The FEH on Confirmation
The Bank, of course, objected to the Debtors’ plan and disclosure statements. In fact, the Bank filed two objections totaling more than 80 pages. In those filings, the Bank raised the same arguments in its motion for stay (although the jurisdiction argument is nowhere to be found). On the first day of the trial, the Bank reiterated its objections. The Court overruled the Bank’s objections preliminarily and proceeded to hold an eight-day trial on confirmation and the Debtors’ lender liability adversary proceeding.
The Court issued tentative findings of fact and conclusions of law on the final day of trial and then ordered the parties to mediation. When mediation was ultimately unsuccessful, on December 30, 2014, the Court issued its findings of fact and conclusions of law confirming the Debtors’ chapter 11 plan.  The Court left certain issues in the lender liability adversary proceeding unresolved. Those issues can only inure to the Debtors’ benefit here. The Bank has appealed the Court’s confirmation ruling and now seeks a stay of that ruling pending appeal.
Conclusions of Law
The Bank correctly cites the standard for a stay pending appeal. To obtain a stay pending appeal under Rule 8005, the Bank must demonstrate (i) it has a likelihood of success on the merits of its appeal; (ii) it will suffer irreparable harm if the Court does not stay its confirmation order; (iii) the Debtors (or other parties) will not be substantially harmed if the confirmation order is stayed; and (iv) the public interest will be served if the confirmation order is stayed. 
The first factor—a likelihood of success on the merits of the appeal—is the most important.  To satisfy that factor, the Bank must show it is probable that the district court will find this Court’s confirmation ruling clearly erroneous.  It is only when the second, third, and fourth factors heavily weigh in favor of a stay that the standard for showing a likelihood of success on the merits of the appeal drops from “probable” to “substantial.”  Here, the Bank fails to satisfy any of the four elements for obtaining a stay.
The Bank does not have a likelihood of success on the merits of its appeal
The Bank essentially asserts three arguments why this Court’s confirmation order should be overturned on appeal. First, it appears the Bank contends that the Court does not have jurisdiction to affect the Bank’s interest in property located in the British Virgin Islands. Second, the Court does not have statutory authority to affect the Bank’s property interest in the partially constructed villas or the desalinization plan. Third, the Debtor’s plan fails to provide for the Bank’s retention of its liens until its claim is paid in full or that the Bank will receive the indubitable equivalent of its claims.  For a variety of reasons, none of the Bank’s arguments have merit.

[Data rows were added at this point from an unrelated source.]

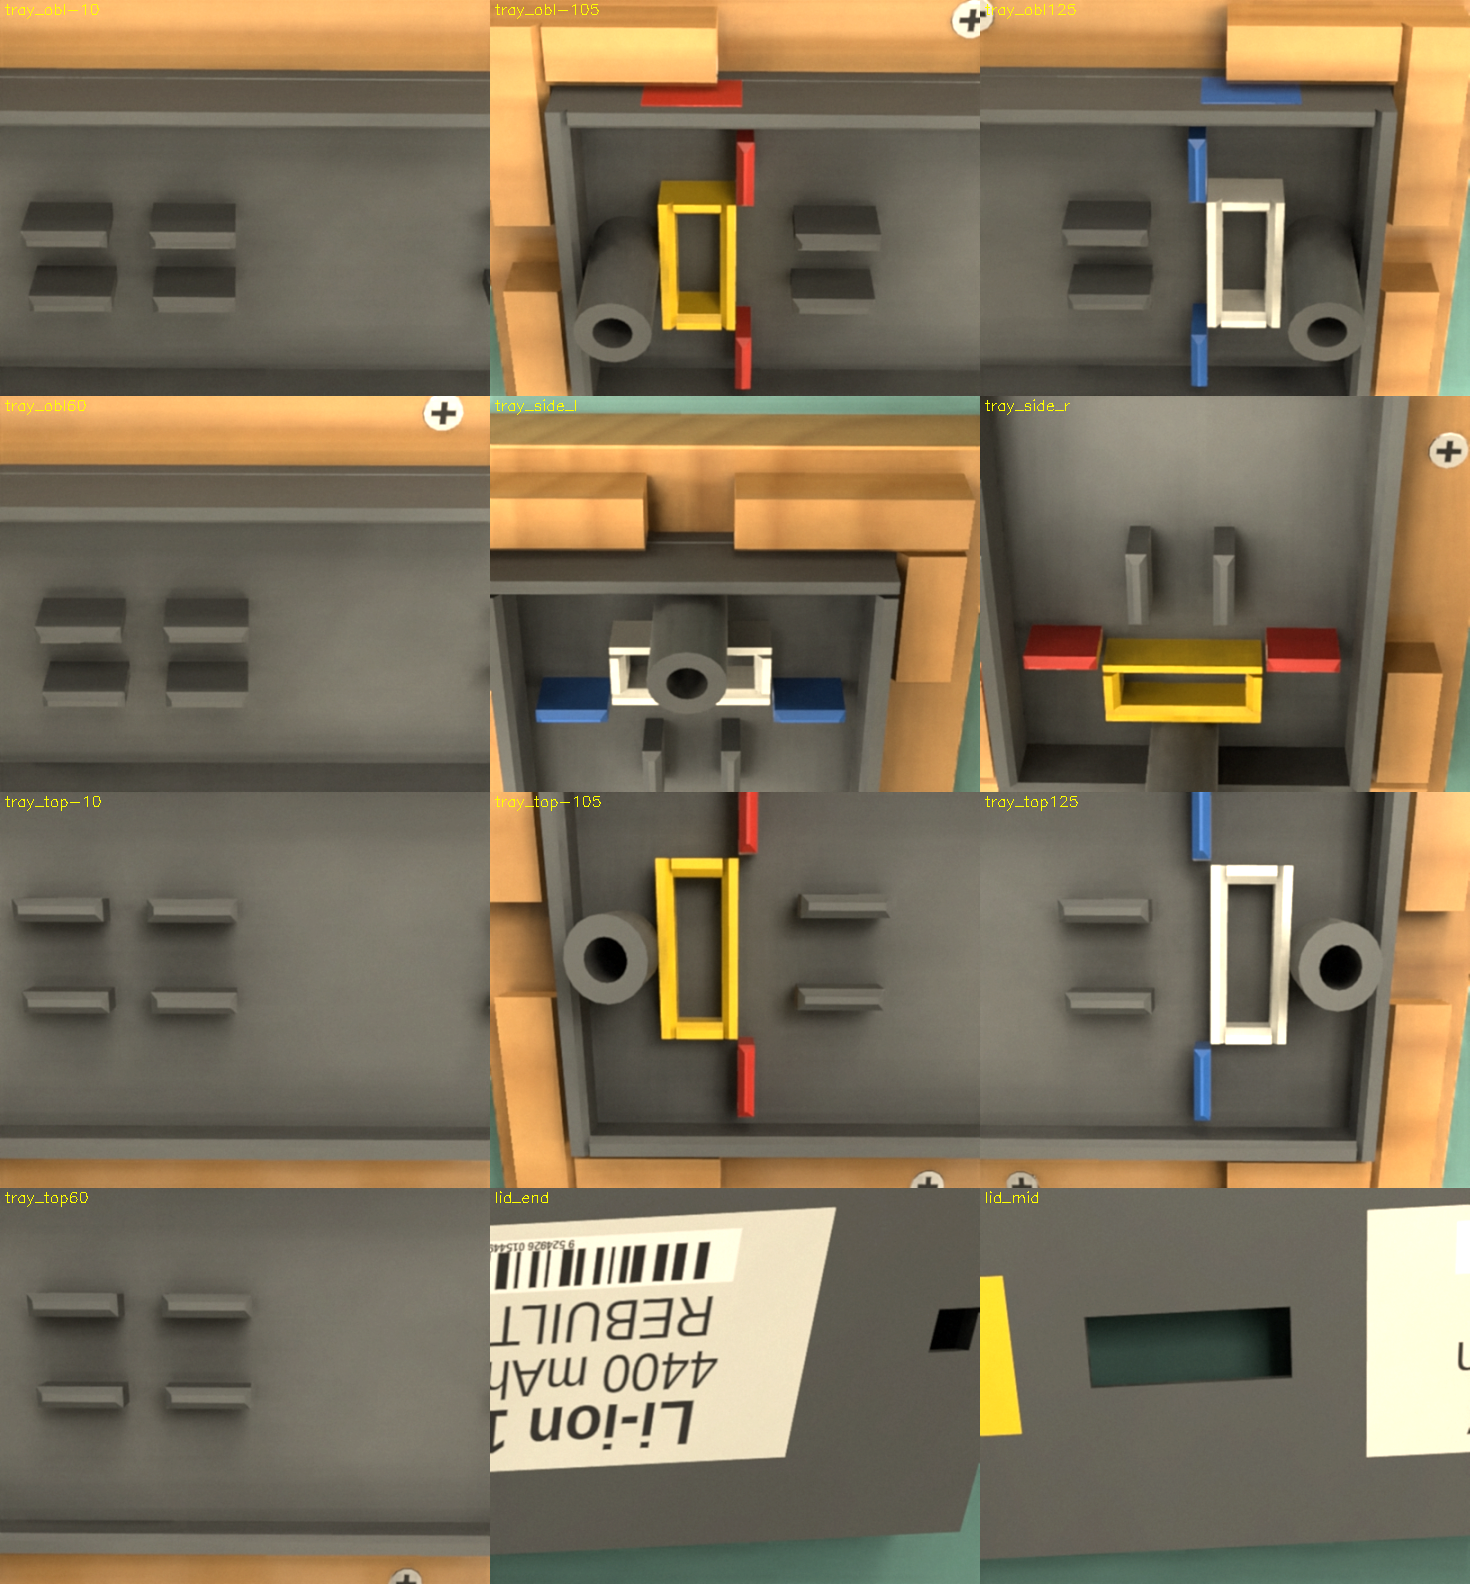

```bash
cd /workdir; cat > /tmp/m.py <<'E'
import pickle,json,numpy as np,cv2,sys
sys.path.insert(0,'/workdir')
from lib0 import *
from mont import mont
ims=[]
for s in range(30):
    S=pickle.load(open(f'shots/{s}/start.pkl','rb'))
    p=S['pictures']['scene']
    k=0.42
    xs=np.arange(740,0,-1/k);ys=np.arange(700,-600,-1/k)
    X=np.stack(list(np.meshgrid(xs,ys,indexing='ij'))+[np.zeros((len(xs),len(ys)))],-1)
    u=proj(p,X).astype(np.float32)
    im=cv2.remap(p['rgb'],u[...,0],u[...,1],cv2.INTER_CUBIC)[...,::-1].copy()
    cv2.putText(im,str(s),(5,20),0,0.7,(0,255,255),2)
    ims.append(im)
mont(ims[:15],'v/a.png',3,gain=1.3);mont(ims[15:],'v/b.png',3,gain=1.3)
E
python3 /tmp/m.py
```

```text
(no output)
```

The Court does have jurisdiction to grant the relief contained in the confirmation order
The Bank’s jurisdictional argument is largely a red herring. This Court, of course, has jurisdiction under 28 U.S.C. § 1334(e) over all property of the estate wherever located, even if it is outside the United States.  Laced throughout the Bank’s arguments, however, are references to “non-debtor property” located in the British Virgin Islands. Although not explicitly stated, those references presumably are intended to persuade this Court that it has acted outside the jurisdictional scope of § 1334. It is true that this Court does not have jurisdiction over non-debtor property located outside of the United States. But this Court has not exercised in rem jurisdiction over non-debtor property located in the British Virgin Islands.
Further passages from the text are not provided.